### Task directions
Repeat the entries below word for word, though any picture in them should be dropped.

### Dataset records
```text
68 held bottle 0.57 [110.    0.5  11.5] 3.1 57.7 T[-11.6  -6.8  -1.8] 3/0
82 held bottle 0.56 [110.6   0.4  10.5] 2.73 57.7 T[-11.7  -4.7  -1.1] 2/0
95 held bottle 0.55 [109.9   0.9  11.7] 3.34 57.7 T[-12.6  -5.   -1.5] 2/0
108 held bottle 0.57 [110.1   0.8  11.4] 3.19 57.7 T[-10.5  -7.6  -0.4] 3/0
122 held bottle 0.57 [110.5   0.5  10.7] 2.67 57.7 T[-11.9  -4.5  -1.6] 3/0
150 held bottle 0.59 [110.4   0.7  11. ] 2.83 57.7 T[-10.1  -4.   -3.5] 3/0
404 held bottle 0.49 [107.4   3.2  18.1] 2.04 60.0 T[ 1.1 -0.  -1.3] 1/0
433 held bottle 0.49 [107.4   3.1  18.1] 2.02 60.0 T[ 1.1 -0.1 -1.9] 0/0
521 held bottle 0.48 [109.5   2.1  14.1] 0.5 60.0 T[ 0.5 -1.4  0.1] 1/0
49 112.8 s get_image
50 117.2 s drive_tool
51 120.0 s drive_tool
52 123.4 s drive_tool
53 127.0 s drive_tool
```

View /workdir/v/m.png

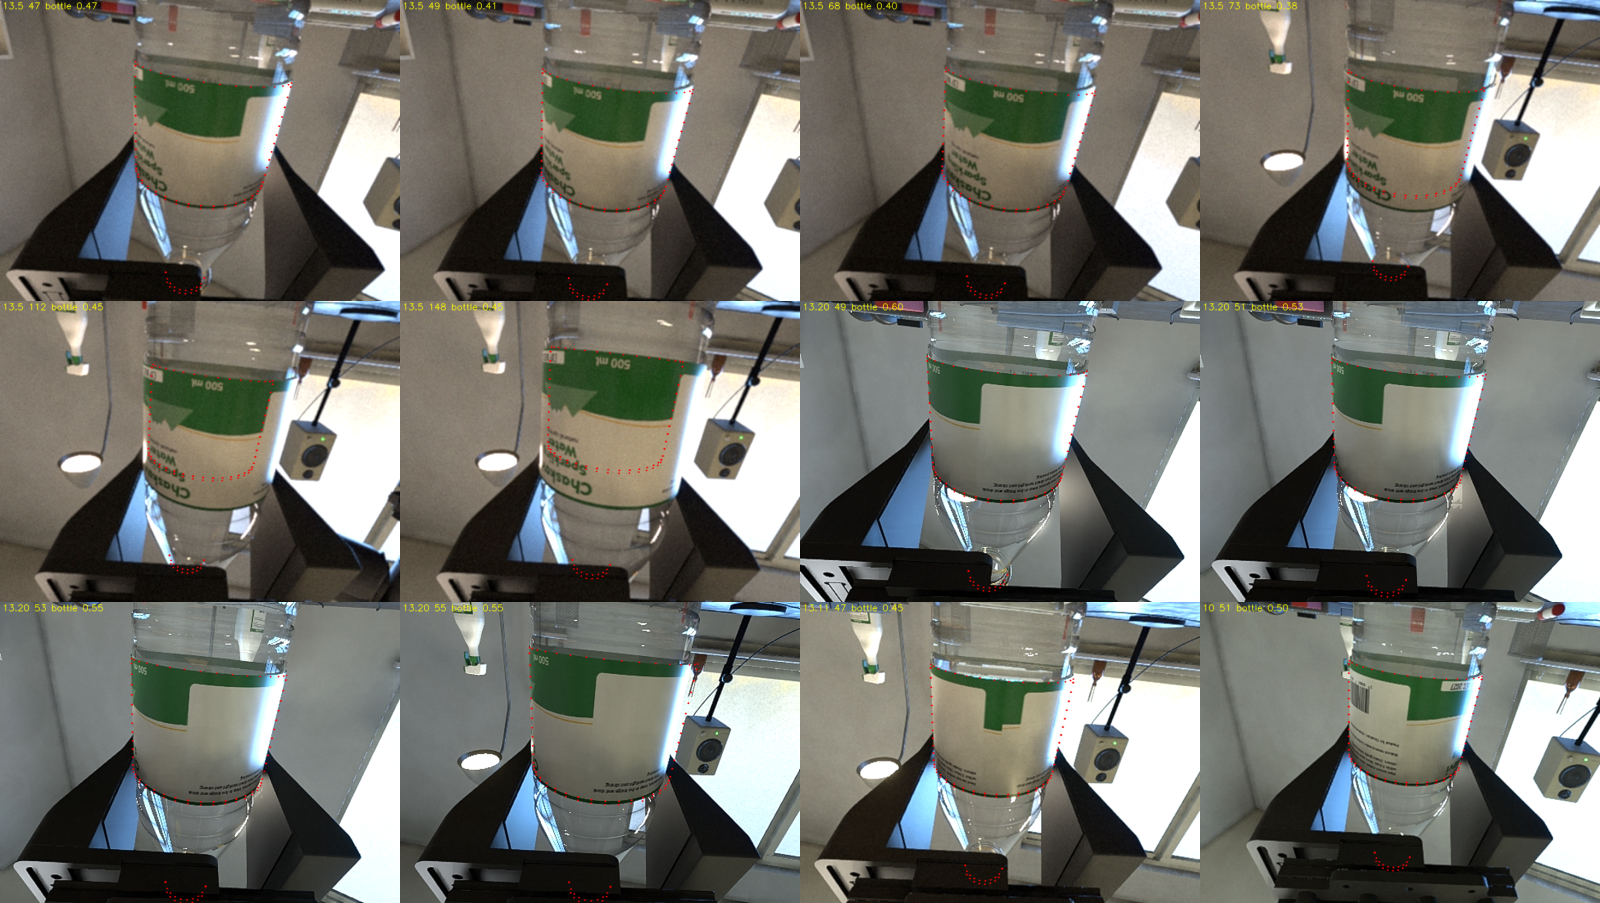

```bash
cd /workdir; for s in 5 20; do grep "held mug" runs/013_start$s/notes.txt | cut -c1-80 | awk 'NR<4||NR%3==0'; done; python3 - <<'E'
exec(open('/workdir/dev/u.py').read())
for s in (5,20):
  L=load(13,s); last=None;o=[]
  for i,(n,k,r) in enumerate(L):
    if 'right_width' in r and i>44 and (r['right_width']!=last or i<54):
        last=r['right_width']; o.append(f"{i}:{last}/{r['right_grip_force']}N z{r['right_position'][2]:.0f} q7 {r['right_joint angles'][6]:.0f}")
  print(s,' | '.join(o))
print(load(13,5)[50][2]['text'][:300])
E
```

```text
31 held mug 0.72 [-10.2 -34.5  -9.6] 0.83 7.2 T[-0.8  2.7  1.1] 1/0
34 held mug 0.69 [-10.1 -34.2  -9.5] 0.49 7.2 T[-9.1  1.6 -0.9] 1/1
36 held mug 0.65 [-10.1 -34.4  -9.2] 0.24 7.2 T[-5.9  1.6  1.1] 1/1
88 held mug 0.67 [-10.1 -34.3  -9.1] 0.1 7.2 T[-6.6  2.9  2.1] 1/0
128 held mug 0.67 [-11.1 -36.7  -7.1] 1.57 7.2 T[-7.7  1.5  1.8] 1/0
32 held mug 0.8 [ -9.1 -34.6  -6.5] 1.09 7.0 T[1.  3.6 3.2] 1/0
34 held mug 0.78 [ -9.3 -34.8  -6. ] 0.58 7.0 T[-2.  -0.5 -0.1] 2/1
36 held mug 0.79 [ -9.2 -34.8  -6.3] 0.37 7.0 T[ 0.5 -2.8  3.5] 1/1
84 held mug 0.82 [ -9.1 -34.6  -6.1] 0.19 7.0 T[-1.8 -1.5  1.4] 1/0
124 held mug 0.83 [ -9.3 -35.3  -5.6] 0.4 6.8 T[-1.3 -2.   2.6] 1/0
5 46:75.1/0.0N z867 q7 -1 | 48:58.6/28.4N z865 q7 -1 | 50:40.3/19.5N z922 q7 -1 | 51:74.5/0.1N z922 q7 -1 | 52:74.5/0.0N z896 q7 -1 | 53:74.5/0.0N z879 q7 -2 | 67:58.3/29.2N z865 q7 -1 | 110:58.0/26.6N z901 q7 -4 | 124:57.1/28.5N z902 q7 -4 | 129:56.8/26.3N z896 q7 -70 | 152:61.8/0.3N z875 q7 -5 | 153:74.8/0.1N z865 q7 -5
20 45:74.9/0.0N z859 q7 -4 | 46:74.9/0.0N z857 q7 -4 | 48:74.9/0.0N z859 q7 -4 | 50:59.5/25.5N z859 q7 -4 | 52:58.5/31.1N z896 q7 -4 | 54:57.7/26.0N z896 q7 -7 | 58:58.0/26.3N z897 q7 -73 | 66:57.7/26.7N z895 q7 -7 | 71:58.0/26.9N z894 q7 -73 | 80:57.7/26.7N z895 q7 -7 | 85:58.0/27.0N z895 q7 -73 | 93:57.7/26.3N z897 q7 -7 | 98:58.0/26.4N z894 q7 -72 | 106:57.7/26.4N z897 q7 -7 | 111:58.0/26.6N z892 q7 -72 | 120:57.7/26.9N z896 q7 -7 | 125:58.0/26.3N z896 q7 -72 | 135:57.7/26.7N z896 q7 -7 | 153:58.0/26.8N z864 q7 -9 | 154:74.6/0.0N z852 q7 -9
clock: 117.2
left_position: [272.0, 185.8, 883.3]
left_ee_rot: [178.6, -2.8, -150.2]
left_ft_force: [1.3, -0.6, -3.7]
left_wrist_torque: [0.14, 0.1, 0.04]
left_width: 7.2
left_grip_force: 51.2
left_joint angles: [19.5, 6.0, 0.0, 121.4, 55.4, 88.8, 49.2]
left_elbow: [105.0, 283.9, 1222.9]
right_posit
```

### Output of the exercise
```text
68 held bottle 0.57 [110.    0.5  11.5] 3.1 57.7 T[-11.6  -6.8  -1.8] 3/0
82 held bottle 0.56 [110.6   0.4  10.5] 2.73 57.7 T[-11.7  -4.7  -1.1] 2/0
95 held bottle 0.55 [109.9   0.9  11.7] 3.34 57.7 T[-12.6  -5.   -1.5] 2/0
108 held bottle 0.57 [110.1   0.8  11.4] 3.19 57.7 T[-10.5  -7.6  -0.4] 3/0
122 held bottle 0.57 [110.5   0.5  10.7] 2.67 57.7 T[-11.9  -4.5  -1.6] 3/0
150 held bottle 0.59 [110.4   0.7  11. ] 2.83 57.7 T[-10.1  -4.   -3.5] 3/0
404 held bottle 0.49 [107.4   3.2  18.1] 2.04 60.0 T[ 1.1 -0.  -1.3] 1/0
433 held bottle 0.49 [107.4   3.1  18.1] 2.02 60.0 T[ 1.1 -0.1 -1.9] 0/0
521 held bottle 0.48 [109.5   2.1  14.1] 0.5 60.0 T[ 0.5 -1.4  0.1] 1/0
49 112.8 s get_image
50 117.2 s drive_tool
51 120.0 s drive_tool
52 123.4 s drive_tool
53 127.0 s drive_tool
```

View /workdir/v/m.png


```bash
cd /workdir; for s in 5 20; do grep "held mug" runs/013_start$s/notes.txt | cut -c1-80 | awk 'NR<4||NR%3==0'; done; python3 - <<'E'
exec(open('/workdir/dev/u.py').read())
for s in (5,20):
  L=load(13,s); last=None;o=[]
  for i,(n,k,r) in enumerate(L):
    if 'right_width' in r and i>44 and (r['right_width']!=last or i<54):
        last=r['right_width']; o.append(f"{i}:{last}/{r['right_grip_force']}N z{r['right_position'][2]:.0f} q7 {r['right_joint angles'][6]:.0f}")
  print(s,' | '.join(o))
print(load(13,5)[50][2]['text'][:300])
E
```

```text
31 held mug 0.72 [-10.2 -34.5  -9.6] 0.83 7.2 T[-0.8  2.7  1.1] 1/0
34 held mug 0.69 [-10.1 -34.2  -9.5] 0.49 7.2 T[-9.1  1.6 -0.9] 1/1
36 held mug 0.65 [-10.1 -34.4  -9.2] 0.24 7.2 T[-5.9  1.6  1.1] 1/1
88 held mug 0.67 [-10.1 -34.3  -9.1] 0.1 7.2 T[-6.6  2.9  2.1] 1/0
128 held mug 0.67 [-11.1 -36.7  -7.1] 1.57 7.2 T[-7.7  1.5  1.8] 1/0
32 held mug 0.8 [ -9.1 -34.6  -6.5] 1.09 7.0 T[1.  3.6 3.2] 1/0
34 held mug 0.78 [ -9.3 -34.8  -6. ] 0.58 7.0 T[-2.  -0.5 -0.1] 2/1
36 held mug 0.79 [ -9.2 -34.8  -6.3] 0.37 7.0 T[ 0.5 -2.8  3.5] 1/1
84 held mug 0.82 [ -9.1 -34.6  -6.1] 0.19 7.0 T[-1.8 -1.5  1.4] 1/0
124 held mug 0.83 [ -9.3 -35.3  -5.6] 0.4 6.8 T[-1.3 -2.   2.6] 1/0
5 46:75.1/0.0N z867 q7 -1 | 48:58.6/28.4N z865 q7 -1 | 50:40.3/19.5N z922 q7 -1 | 51:74.5/0.1N z922 q7 -1 | 52:74.5/0.0N z896 q7 -1 | 53:74.5/0.0N z879 q7 -2 | 67:58.3/29.2N z865 q7 -1 | 110:58.0/26.6N z901 q7 -4 | 124:57.1/28.5N z902 q7 -4 | 129:56.8/26.3N z896 q7 -70 | 152:61.8/0.3N z875 q7 -5 | 153:74.8/0.1N z865 q7 -5
20 45:74.9/0.0N z859 q7 -4 | 46:74.9/0.0N z857 q7 -4 | 48:74.9/0.0N z859 q7 -4 | 50:59.5/25.5N z859 q7 -4 | 52:58.5/31.1N z896 q7 -4 | 54:57.7/26.0N z896 q7 -7 | 58:58.0/26.3N z897 q7 -73 | 66:57.7/26.7N z895 q7 -7 | 71:58.0/26.9N z894 q7 -73 | 80:57.7/26.7N z895 q7 -7 | 85:58.0/27.0N z895 q7 -73 | 93:57.7/26.3N z897 q7 -7 | 98:58.0/26.4N z894 q7 -72 | 106:57.7/26.4N z897 q7 -7 | 111:58.0/26.6N z892 q7 -72 | 120:57.7/26.9N z896 q7 -7 | 125:58.0/26.3N z896 q7 -72 | 135:57.7/26.7N z896 q7 -7 | 153:58.0/26.8N z864 q7 -9 | 154:74.6/0.0N z852 q7 -9
clock: 117.2
left_position: [272.0, 185.8, 883.3]
left_ee_rot: [178.6, -2.8, -150.2]
left_ft_force: [1.3, -0.6, -3.7]
left_wrist_torque: [0.14, 0.1, 0.04]
left_width: 7.2
left_grip_force: 51.2
left_joint angles: [19.5, 6.0, 0.0, 121.4, 55.4, 88.8, 49.2]
left_elbow: [105.0, 283.9, 1222.9]
right_posit
```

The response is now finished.